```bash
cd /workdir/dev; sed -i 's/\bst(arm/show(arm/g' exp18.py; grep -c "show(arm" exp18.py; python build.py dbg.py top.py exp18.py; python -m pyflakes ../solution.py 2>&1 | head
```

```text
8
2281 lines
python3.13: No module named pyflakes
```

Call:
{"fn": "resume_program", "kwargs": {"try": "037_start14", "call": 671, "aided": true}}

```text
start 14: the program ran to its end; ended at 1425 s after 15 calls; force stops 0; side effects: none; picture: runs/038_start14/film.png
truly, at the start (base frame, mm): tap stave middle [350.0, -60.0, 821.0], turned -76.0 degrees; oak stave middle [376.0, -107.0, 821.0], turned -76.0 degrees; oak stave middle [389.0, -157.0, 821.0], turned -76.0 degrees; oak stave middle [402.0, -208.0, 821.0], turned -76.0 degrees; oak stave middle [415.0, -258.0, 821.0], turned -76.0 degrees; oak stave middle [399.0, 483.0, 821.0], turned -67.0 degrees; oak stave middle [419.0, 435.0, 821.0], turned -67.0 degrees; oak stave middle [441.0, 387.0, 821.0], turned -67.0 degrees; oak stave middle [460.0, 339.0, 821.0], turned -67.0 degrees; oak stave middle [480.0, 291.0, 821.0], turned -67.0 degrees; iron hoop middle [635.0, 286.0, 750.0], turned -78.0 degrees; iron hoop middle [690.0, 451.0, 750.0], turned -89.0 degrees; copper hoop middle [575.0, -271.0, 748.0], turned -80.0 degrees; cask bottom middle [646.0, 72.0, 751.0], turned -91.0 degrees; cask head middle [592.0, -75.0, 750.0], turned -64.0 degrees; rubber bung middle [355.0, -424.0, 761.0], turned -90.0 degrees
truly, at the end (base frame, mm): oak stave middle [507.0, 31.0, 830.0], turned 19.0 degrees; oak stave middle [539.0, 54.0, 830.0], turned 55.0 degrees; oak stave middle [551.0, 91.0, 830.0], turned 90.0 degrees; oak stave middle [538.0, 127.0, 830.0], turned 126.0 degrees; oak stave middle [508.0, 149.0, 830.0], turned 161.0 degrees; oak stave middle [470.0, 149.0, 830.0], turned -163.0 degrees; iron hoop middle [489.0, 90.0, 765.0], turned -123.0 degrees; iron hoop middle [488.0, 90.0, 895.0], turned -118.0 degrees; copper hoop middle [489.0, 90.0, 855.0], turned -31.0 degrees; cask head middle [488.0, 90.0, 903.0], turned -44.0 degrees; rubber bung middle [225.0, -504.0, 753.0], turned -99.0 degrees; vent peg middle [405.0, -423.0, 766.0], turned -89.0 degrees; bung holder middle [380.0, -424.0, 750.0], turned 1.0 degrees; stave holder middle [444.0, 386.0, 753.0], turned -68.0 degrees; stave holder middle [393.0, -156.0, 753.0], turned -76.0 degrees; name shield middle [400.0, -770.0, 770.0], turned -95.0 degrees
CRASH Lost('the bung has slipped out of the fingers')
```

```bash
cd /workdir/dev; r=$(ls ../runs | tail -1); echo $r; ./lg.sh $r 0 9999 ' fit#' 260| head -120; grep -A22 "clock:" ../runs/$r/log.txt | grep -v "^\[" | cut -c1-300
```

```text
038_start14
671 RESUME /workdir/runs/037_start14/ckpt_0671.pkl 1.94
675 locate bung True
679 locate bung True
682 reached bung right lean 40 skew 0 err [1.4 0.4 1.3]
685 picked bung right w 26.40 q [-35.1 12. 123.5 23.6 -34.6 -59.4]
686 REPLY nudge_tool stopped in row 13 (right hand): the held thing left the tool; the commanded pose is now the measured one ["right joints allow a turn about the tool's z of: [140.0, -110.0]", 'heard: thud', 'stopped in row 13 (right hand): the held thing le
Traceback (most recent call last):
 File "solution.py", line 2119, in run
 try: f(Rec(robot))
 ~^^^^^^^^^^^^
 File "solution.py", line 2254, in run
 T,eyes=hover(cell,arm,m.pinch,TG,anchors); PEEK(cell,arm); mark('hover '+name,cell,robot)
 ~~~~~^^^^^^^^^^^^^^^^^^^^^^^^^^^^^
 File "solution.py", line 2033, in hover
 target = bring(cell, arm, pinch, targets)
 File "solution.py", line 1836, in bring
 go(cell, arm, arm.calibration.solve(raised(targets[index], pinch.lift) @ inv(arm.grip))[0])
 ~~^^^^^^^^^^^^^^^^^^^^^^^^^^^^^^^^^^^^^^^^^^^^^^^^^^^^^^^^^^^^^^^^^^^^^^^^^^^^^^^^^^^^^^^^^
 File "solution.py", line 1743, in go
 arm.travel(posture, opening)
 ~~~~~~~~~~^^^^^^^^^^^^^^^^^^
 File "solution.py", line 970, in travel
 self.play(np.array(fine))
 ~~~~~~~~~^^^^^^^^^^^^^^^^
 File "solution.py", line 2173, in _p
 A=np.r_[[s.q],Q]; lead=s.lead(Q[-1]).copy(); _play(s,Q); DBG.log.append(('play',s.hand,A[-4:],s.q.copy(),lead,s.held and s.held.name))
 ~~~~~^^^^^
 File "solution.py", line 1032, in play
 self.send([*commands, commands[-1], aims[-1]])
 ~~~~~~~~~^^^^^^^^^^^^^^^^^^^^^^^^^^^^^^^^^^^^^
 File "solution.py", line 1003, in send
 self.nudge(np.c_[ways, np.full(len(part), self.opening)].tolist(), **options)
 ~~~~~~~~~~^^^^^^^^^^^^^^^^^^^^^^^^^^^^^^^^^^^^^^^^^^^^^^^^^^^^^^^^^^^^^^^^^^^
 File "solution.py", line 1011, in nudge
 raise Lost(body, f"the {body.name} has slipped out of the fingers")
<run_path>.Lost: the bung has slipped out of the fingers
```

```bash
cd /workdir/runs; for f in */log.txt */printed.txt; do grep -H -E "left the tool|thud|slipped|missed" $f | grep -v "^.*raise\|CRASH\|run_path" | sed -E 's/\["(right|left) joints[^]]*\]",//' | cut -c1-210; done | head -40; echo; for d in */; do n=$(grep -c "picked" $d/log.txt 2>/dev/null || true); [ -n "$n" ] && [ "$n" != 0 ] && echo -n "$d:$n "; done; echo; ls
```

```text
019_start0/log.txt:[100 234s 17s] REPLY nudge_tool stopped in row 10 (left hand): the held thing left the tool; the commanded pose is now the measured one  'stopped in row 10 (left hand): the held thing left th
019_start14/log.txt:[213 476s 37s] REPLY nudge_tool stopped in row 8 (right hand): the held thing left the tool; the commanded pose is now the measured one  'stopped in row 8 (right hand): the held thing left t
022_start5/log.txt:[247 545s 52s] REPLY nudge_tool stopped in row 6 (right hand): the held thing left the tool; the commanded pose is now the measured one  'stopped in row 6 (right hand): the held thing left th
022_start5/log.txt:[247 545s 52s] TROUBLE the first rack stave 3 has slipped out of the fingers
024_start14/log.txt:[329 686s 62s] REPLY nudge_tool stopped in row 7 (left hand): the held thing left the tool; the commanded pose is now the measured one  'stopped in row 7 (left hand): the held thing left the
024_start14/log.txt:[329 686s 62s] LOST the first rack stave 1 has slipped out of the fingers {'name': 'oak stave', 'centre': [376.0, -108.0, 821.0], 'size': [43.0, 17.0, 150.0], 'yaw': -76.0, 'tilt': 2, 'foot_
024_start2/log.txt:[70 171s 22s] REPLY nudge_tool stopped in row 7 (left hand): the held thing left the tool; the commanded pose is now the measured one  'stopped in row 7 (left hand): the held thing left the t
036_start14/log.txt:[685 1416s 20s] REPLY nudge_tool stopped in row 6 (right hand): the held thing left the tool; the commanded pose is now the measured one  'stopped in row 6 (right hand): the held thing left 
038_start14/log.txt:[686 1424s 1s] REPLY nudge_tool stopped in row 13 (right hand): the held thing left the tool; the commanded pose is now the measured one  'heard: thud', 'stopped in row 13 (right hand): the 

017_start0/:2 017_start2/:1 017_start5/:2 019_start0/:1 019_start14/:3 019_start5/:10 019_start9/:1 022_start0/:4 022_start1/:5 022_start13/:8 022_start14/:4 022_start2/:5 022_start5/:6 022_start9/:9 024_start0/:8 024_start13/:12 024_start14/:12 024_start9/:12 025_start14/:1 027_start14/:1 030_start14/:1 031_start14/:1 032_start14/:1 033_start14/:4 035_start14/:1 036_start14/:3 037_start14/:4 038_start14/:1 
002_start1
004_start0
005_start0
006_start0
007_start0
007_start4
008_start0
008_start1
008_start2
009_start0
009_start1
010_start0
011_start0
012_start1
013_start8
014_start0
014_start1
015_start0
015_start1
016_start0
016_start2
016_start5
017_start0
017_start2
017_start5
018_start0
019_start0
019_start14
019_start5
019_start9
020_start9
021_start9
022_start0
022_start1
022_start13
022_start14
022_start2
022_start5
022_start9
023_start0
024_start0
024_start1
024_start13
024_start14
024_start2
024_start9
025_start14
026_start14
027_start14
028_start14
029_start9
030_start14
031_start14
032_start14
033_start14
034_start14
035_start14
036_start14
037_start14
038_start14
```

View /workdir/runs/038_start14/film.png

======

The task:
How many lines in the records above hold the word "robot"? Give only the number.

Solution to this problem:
2